I'm writing up my experiences of developing and testing my first
Alpine prototype, M32, in a forthcoming document,
M32: the road to the Alps, which is being checked in to SVN as
I go along. There's a joke in the title, BTW.
One of the things I will cover is how I built my stuff around
Java1.5 future/concurrent stuff, so I don't execute an operation, I
queue it and later on wait for a response. However, if you look at
the source, I have a tendency to merge the queue and the wait into
a single operation, so have ended up doing what looks like blocking
RPC again. Why? Its easy to test in JUnit-style test methods.

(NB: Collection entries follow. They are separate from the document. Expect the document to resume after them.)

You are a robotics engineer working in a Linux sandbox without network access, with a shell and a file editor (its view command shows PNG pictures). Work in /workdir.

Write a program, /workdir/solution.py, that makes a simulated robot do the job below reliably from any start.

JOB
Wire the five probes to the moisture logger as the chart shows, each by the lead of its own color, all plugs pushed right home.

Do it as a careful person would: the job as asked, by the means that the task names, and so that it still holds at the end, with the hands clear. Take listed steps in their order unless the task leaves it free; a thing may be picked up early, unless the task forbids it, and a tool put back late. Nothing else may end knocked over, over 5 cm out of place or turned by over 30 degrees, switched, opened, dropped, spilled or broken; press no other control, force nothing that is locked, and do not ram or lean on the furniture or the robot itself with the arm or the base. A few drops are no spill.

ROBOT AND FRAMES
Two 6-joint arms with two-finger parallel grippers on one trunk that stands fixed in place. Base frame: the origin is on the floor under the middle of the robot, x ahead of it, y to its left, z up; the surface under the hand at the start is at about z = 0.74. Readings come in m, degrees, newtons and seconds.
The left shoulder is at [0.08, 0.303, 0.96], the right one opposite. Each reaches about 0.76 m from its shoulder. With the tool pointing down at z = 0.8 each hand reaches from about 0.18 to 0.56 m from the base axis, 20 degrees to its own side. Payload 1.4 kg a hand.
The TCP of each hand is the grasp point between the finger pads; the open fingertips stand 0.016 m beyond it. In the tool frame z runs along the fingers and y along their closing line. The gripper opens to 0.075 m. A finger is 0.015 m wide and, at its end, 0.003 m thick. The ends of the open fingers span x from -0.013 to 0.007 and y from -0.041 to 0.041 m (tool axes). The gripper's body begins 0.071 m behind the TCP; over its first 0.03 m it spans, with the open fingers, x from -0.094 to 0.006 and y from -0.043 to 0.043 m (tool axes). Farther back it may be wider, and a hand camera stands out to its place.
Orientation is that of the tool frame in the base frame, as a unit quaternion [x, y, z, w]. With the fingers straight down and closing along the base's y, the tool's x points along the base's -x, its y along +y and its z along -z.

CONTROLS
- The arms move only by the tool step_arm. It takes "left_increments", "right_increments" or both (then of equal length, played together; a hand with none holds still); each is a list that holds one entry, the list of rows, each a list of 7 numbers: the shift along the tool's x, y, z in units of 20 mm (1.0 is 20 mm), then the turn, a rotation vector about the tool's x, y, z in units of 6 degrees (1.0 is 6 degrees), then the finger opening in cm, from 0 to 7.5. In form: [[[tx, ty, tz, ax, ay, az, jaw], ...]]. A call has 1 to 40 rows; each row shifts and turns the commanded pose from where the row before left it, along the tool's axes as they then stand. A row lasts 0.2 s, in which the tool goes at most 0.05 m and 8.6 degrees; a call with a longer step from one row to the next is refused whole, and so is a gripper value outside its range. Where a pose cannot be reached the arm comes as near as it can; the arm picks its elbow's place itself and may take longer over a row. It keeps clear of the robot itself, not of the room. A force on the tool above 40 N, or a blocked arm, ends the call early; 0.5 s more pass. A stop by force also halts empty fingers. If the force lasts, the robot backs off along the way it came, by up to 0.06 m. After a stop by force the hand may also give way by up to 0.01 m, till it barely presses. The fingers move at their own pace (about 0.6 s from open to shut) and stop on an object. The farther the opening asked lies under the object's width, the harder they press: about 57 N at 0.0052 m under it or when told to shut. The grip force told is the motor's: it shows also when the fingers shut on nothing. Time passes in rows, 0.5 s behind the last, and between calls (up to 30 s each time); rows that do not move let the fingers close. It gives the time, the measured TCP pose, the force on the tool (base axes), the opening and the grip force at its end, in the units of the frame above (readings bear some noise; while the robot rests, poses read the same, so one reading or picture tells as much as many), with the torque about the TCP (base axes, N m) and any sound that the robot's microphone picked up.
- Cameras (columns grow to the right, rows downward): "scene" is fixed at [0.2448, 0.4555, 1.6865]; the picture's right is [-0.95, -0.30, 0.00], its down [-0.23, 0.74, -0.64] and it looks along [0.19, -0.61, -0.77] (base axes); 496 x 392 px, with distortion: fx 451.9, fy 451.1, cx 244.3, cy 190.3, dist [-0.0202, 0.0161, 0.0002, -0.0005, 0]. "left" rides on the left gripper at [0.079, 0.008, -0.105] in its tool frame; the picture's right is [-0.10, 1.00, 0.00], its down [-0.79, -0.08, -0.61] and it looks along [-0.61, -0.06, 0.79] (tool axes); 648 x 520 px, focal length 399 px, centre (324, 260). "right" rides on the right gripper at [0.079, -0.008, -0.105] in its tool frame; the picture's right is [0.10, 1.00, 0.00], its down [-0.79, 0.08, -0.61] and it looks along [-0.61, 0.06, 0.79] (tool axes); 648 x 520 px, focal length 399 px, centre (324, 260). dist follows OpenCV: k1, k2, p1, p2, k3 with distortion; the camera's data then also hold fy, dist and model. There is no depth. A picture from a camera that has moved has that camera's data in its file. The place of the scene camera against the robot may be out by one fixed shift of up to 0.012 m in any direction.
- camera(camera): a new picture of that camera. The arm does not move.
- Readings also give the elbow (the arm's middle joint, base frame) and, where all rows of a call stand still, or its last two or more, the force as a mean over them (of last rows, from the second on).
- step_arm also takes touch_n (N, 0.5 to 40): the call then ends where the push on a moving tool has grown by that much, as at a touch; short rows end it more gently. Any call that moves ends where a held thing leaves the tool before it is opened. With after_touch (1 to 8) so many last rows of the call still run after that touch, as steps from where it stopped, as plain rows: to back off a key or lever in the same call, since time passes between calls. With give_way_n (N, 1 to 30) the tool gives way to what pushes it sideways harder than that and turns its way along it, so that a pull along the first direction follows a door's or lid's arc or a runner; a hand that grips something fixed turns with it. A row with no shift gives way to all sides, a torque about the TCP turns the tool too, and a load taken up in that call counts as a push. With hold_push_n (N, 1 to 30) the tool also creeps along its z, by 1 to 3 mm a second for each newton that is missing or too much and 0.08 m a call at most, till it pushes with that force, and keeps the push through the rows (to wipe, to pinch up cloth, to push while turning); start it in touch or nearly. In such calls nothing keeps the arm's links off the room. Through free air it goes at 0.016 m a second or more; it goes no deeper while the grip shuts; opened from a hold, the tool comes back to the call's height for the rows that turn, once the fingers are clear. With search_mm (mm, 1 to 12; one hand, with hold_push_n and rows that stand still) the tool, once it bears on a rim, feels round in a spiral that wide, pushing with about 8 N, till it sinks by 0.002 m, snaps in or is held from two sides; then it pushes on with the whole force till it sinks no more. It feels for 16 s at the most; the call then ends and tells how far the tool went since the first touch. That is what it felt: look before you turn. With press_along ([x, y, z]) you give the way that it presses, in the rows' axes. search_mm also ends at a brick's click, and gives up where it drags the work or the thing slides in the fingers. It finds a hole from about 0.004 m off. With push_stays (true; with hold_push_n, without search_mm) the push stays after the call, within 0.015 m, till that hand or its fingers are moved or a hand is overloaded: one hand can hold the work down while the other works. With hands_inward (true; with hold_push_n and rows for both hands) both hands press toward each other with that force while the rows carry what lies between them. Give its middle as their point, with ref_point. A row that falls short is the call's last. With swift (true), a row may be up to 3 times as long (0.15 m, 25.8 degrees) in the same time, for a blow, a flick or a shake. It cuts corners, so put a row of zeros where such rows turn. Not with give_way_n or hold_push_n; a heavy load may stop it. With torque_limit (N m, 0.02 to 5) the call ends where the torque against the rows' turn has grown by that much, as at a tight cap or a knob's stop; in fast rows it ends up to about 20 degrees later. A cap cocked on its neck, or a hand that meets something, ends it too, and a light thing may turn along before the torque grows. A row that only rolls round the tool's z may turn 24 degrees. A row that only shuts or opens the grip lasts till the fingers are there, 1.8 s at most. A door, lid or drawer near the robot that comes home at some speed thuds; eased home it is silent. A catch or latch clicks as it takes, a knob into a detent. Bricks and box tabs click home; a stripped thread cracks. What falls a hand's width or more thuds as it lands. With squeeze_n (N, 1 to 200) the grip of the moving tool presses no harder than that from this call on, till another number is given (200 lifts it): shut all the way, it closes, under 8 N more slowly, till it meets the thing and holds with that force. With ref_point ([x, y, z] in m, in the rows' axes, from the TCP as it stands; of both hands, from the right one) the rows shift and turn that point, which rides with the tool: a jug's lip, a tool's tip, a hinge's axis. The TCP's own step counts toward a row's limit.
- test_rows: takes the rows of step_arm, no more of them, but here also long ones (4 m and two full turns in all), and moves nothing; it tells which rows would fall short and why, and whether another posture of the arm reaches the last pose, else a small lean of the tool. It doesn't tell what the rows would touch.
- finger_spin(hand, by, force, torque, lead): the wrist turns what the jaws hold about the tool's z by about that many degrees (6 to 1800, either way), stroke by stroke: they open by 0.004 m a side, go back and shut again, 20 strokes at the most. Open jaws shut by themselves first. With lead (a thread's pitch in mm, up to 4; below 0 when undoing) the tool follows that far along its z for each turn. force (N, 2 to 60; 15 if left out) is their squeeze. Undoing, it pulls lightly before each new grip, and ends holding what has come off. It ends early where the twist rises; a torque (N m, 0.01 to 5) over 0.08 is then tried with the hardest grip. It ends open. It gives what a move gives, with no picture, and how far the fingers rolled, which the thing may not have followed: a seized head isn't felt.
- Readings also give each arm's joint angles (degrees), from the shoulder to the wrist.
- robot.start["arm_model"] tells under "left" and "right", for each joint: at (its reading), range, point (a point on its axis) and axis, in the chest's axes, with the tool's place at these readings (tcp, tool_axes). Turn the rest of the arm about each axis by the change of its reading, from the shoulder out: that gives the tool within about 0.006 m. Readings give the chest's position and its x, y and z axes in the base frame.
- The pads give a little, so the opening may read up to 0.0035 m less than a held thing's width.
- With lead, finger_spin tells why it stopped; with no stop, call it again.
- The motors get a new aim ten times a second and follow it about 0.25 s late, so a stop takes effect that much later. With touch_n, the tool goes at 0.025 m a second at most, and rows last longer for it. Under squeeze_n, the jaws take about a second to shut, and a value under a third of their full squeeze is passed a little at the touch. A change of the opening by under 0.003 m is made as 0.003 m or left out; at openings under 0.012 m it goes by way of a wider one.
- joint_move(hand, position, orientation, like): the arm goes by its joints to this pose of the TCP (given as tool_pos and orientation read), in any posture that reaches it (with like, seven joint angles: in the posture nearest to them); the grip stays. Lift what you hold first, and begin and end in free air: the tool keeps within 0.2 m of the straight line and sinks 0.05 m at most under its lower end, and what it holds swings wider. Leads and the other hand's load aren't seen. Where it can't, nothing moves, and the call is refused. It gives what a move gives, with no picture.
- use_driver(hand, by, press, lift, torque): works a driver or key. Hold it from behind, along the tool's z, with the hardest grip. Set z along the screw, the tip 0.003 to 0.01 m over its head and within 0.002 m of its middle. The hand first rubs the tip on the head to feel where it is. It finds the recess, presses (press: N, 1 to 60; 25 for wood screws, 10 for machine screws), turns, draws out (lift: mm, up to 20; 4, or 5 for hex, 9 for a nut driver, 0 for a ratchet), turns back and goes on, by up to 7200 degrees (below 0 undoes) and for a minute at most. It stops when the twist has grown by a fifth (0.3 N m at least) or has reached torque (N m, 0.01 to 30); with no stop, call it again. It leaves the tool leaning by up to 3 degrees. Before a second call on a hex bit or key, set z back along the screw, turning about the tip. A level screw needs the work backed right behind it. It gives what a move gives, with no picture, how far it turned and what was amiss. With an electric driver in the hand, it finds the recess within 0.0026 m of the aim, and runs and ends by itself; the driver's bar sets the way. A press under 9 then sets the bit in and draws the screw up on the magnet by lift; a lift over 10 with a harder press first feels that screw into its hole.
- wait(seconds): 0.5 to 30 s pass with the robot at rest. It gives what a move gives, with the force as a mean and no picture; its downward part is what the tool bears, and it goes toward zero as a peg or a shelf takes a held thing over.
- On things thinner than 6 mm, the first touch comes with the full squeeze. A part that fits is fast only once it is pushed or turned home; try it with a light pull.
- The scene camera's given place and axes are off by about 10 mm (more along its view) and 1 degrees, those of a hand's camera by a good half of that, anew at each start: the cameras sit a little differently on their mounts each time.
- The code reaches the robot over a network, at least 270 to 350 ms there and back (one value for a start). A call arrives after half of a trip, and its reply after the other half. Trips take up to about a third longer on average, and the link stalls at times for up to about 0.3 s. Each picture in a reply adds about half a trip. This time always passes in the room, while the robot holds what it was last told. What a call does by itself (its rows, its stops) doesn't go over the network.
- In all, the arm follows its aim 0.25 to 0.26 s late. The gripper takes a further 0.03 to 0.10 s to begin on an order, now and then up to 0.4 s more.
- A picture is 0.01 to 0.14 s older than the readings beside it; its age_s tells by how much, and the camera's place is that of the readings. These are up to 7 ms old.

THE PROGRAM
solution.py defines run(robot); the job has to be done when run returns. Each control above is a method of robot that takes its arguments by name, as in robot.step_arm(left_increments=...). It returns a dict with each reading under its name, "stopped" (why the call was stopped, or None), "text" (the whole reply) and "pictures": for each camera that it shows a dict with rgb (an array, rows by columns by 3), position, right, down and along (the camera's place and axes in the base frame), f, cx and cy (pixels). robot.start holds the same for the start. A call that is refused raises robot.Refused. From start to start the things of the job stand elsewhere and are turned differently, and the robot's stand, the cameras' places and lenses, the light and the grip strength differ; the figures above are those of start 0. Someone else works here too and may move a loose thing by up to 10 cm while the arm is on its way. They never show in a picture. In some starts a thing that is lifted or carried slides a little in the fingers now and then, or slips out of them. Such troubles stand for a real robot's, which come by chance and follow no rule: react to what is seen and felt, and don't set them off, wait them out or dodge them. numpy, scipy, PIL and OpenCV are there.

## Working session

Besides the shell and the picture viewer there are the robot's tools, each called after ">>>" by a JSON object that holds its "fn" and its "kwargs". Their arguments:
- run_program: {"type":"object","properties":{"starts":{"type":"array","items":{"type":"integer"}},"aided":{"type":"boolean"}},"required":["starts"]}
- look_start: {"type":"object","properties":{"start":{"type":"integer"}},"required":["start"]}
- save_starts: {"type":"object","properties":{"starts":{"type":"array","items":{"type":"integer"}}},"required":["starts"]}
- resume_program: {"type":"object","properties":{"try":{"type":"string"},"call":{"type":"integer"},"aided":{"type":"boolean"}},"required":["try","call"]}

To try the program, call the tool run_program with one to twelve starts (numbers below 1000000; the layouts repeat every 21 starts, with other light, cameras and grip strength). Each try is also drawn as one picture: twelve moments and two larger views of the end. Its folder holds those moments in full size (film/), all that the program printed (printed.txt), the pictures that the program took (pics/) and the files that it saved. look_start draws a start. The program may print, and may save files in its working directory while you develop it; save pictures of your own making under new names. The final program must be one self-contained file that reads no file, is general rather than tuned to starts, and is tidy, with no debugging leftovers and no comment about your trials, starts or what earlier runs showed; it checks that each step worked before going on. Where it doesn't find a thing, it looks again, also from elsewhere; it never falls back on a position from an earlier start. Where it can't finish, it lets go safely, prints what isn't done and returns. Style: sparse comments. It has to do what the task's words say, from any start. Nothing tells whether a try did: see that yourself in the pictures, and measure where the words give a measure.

Anything more complex like a state machine modeling and caching
attributes of the remote WSRF entity would have been hard to code,
and harder to get right. Somehow Java encourages you to represent
all operations with remote endpoints as method calls, because it is
the thing the language makes simplest. Even if Java7 adds native
XML support, I fear it lacks an adequate notion of
asynchronicity.
Anyhow, I'm not going to the boston event, though I hope to hear
reports of the debate. What I am doing is contemplating whether I
should host a little workshop of my own, on the topic of
what-is-a-good client API for REST systems, something for locals
(Peter? Tony?) and other residents of the Atlantic Northwest. It'd
be interesting to look at what different languages make easy/hard,
and whether a state machines or continuations would be better ways
to model things. No particular date; interested parties to ping
me.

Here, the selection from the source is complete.